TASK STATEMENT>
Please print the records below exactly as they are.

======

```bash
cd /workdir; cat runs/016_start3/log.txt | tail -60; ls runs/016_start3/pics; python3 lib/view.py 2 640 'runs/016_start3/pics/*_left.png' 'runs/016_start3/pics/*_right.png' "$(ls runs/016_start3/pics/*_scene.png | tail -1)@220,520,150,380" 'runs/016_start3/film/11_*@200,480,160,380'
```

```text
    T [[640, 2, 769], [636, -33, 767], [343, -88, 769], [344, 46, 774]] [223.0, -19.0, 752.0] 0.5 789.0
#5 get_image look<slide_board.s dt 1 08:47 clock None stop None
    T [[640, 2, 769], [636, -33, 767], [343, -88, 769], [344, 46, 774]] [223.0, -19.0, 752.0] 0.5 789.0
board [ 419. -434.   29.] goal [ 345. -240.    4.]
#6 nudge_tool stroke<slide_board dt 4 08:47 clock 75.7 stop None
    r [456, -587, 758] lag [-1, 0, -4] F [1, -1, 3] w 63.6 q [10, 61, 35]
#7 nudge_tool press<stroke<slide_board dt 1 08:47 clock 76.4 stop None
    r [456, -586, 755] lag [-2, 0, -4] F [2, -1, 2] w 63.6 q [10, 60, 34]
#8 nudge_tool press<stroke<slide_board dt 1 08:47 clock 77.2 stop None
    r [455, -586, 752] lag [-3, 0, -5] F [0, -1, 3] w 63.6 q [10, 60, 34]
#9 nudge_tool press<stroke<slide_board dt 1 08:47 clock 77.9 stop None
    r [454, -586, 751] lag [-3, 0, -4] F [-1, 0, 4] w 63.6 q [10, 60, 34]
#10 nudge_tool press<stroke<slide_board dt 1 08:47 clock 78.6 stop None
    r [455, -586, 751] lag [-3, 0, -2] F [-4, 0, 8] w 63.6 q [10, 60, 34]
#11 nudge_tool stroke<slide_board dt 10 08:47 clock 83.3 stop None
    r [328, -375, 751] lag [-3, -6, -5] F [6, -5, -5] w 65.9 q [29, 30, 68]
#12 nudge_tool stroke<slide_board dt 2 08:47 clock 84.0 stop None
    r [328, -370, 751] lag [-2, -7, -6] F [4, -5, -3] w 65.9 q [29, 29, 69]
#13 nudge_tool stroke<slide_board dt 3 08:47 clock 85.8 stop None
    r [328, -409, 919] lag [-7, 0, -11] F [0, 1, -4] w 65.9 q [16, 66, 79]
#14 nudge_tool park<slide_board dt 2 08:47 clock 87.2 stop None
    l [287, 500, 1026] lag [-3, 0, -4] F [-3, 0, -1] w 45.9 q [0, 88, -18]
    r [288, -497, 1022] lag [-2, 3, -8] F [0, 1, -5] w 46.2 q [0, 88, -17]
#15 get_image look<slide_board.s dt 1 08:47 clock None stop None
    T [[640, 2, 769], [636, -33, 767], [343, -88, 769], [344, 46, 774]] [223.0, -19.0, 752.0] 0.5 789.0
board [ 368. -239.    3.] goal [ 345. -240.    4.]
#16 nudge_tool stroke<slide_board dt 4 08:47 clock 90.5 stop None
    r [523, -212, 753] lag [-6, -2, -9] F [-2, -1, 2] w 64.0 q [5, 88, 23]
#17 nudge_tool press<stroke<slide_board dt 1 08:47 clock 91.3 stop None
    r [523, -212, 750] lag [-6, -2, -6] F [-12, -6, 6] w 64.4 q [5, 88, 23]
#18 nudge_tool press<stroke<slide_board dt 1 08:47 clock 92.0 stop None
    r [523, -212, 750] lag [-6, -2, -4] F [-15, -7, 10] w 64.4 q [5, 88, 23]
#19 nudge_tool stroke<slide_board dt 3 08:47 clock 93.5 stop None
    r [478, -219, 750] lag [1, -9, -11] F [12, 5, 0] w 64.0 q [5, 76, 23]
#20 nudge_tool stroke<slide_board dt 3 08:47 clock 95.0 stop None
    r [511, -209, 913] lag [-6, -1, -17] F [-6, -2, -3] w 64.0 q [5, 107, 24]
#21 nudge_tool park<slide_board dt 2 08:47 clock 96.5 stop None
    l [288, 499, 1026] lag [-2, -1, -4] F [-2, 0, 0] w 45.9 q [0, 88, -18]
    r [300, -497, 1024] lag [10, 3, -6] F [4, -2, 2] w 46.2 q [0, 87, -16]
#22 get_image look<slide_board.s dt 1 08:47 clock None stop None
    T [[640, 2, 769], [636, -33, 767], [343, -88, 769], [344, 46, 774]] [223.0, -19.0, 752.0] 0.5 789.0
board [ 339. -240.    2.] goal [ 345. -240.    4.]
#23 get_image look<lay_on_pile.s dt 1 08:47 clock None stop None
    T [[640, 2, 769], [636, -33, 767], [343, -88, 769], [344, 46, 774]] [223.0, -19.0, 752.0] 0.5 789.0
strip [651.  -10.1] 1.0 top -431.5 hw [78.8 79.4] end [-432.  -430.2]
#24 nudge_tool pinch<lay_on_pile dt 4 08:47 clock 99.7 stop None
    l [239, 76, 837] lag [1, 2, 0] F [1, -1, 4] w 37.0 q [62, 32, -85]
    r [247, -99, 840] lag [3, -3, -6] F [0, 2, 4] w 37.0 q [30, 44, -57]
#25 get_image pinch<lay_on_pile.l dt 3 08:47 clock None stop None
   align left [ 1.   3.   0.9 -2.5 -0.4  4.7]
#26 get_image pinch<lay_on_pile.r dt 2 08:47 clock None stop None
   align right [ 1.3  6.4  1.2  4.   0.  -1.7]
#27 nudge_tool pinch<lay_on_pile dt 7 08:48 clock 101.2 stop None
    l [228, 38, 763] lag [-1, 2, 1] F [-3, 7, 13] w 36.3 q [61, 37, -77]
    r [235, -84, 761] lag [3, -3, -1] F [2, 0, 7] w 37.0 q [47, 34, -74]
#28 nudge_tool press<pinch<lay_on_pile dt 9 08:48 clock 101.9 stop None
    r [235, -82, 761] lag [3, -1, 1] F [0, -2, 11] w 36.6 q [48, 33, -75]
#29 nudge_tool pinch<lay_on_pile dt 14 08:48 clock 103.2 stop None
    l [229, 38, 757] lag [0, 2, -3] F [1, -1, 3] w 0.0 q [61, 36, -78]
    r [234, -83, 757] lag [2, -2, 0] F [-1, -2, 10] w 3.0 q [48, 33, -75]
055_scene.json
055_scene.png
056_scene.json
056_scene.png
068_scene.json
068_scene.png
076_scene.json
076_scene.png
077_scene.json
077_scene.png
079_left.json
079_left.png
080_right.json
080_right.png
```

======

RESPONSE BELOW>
```bash
cd /workdir; cat runs/016_start3/log.txt | tail -60; ls runs/016_start3/pics; python3 lib/view.py 2 640 'runs/016_start3/pics/*_left.png' 'runs/016_start3/pics/*_right.png' "$(ls runs/016_start3/pics/*_scene.png | tail -1)@220,520,150,380" 'runs/016_start3/film/11_*@200,480,160,380'
```

```text
    T [[640, 2, 769], [636, -33, 767], [343, -88, 769], [344, 46, 774]] [223.0, -19.0, 752.0] 0.5 789.0
#5 get_image look<slide_board.s dt 1 08:47 clock None stop None
    T [[640, 2, 769], [636, -33, 767], [343, -88, 769], [344, 46, 774]] [223.0, -19.0, 752.0] 0.5 789.0
board [ 419. -434.   29.] goal [ 345. -240.    4.]
#6 nudge_tool stroke<slide_board dt 4 08:47 clock 75.7 stop None
    r [456, -587, 758] lag [-1, 0, -4] F [1, -1, 3] w 63.6 q [10, 61, 35]
#7 nudge_tool press<stroke<slide_board dt 1 08:47 clock 76.4 stop None
    r [456, -586, 755] lag [-2, 0, -4] F [2, -1, 2] w 63.6 q [10, 60, 34]
#8 nudge_tool press<stroke<slide_board dt 1 08:47 clock 77.2 stop None
    r [455, -586, 752] lag [-3, 0, -5] F [0, -1, 3] w 63.6 q [10, 60, 34]
#9 nudge_tool press<stroke<slide_board dt 1 08:47 clock 77.9 stop None
    r [454, -586, 751] lag [-3, 0, -4] F [-1, 0, 4] w 63.6 q [10, 60, 34]
#10 nudge_tool press<stroke<slide_board dt 1 08:47 clock 78.6 stop None
    r [455, -586, 751] lag [-3, 0, -2] F [-4, 0, 8] w 63.6 q [10, 60, 34]
#11 nudge_tool stroke<slide_board dt 10 08:47 clock 83.3 stop None
    r [328, -375, 751] lag [-3, -6, -5] F [6, -5, -5] w 65.9 q [29, 30, 68]
#12 nudge_tool stroke<slide_board dt 2 08:47 clock 84.0 stop None
    r [328, -370, 751] lag [-2, -7, -6] F [4, -5, -3] w 65.9 q [29, 29, 69]
#13 nudge_tool stroke<slide_board dt 3 08:47 clock 85.8 stop None
    r [328, -409, 919] lag [-7, 0, -11] F [0, 1, -4] w 65.9 q [16, 66, 79]
#14 nudge_tool park<slide_board dt 2 08:47 clock 87.2 stop None
    l [287, 500, 1026] lag [-3, 0, -4] F [-3, 0, -1] w 45.9 q [0, 88, -18]
    r [288, -497, 1022] lag [-2, 3, -8] F [0, 1, -5] w 46.2 q [0, 88, -17]
#15 get_image look<slide_board.s dt 1 08:47 clock None stop None
    T [[640, 2, 769], [636, -33, 767], [343, -88, 769], [344, 46, 774]] [223.0, -19.0, 752.0] 0.5 789.0
board [ 368. -239.    3.] goal [ 345. -240.    4.]
#16 nudge_tool stroke<slide_board dt 4 08:47 clock 90.5 stop None
    r [523, -212, 753] lag [-6, -2, -9] F [-2, -1, 2] w 64.0 q [5, 88, 23]
#17 nudge_tool press<stroke<slide_board dt 1 08:47 clock 91.3 stop None
    r [523, -212, 750] lag [-6, -2, -6] F [-12, -6, 6] w 64.4 q [5, 88, 23]
#18 nudge_tool press<stroke<slide_board dt 1 08:47 clock 92.0 stop None
    r [523, -212, 750] lag [-6, -2, -4] F [-15, -7, 10] w 64.4 q [5, 88, 23]
#19 nudge_tool stroke<slide_board dt 3 08:47 clock 93.5 stop None
    r [478, -219, 750] lag [1, -9, -11] F [12, 5, 0] w 64.0 q [5, 76, 23]
#20 nudge_tool stroke<slide_board dt 3 08:47 clock 95.0 stop None
    r [511, -209, 913] lag [-6, -1, -17] F [-6, -2, -3] w 64.0 q [5, 107, 24]
#21 nudge_tool park<slide_board dt 2 08:47 clock 96.5 stop None
    l [288, 499, 1026] lag [-2, -1, -4] F [-2, 0, 0] w 45.9 q [0, 88, -18]
    r [300, -497, 1024] lag [10, 3, -6] F [4, -2, 2] w 46.2 q [0, 87, -16]
#22 get_image look<slide_board.s dt 1 08:47 clock None stop None
    T [[640, 2, 769], [636, -33, 767], [343, -88, 769], [344, 46, 774]] [223.0, -19.0, 752.0] 0.5 789.0
board [ 339. -240.    2.] goal [ 345. -240.    4.]
#23 get_image look<lay_on_pile.s dt 1 08:47 clock None stop None
    T [[640, 2, 769], [636, -33, 767], [343, -88, 769], [344, 46, 774]] [223.0, -19.0, 752.0] 0.5 789.0
strip [651.  -10.1] 1.0 top -431.5 hw [78.8 79.4] end [-432.  -430.2]
#24 nudge_tool pinch<lay_on_pile dt 4 08:47 clock 99.7 stop None
    l [239, 76, 837] lag [1, 2, 0] F [1, -1, 4] w 37.0 q [62, 32, -85]
    r [247, -99, 840] lag [3, -3, -6] F [0, 2, 4] w 37.0 q [30, 44, -57]
#25 get_image pinch<lay_on_pile.l dt 3 08:47 clock None stop None
   align left [ 1.   3.   0.9 -2.5 -0.4  4.7]
#26 get_image pinch<lay_on_pile.r dt 2 08:47 clock None stop None
   align right [ 1.3  6.4  1.2  4.   0.  -1.7]
#27 nudge_tool pinch<lay_on_pile dt 7 08:48 clock 101.2 stop None
    l [228, 38, 763] lag [-1, 2, 1] F [-3, 7, 13] w 36.3 q [61, 37, -77]
    r [235, -84, 761] lag [3, -3, -1] F [2, 0, 7] w 37.0 q [47, 34, -74]
#28 nudge_tool press<pinch<lay_on_pile dt 9 08:48 clock 101.9 stop None
    r [235, -82, 761] lag [3, -1, 1] F [0, -2, 11] w 36.6 q [48, 33, -75]
#29 nudge_tool pinch<lay_on_pile dt 14 08:48 clock 103.2 stop None
    l [229, 38, 757] lag [0, 2, -3] F [1, -1, 3] w 0.0 q [61, 36, -78]
    r [234, -83, 757] lag [2, -2, 0] F [-1, -2, 10] w 3.0 q [48, 33, -75]
055_scene.json
055_scene.png
056_scene.json
056_scene.png
068_scene.json
068_scene.png
076_scene.json
076_scene.png
077_scene.json
077_scene.png
079_left.json
079_left.png
080_right.json
080_right.png
```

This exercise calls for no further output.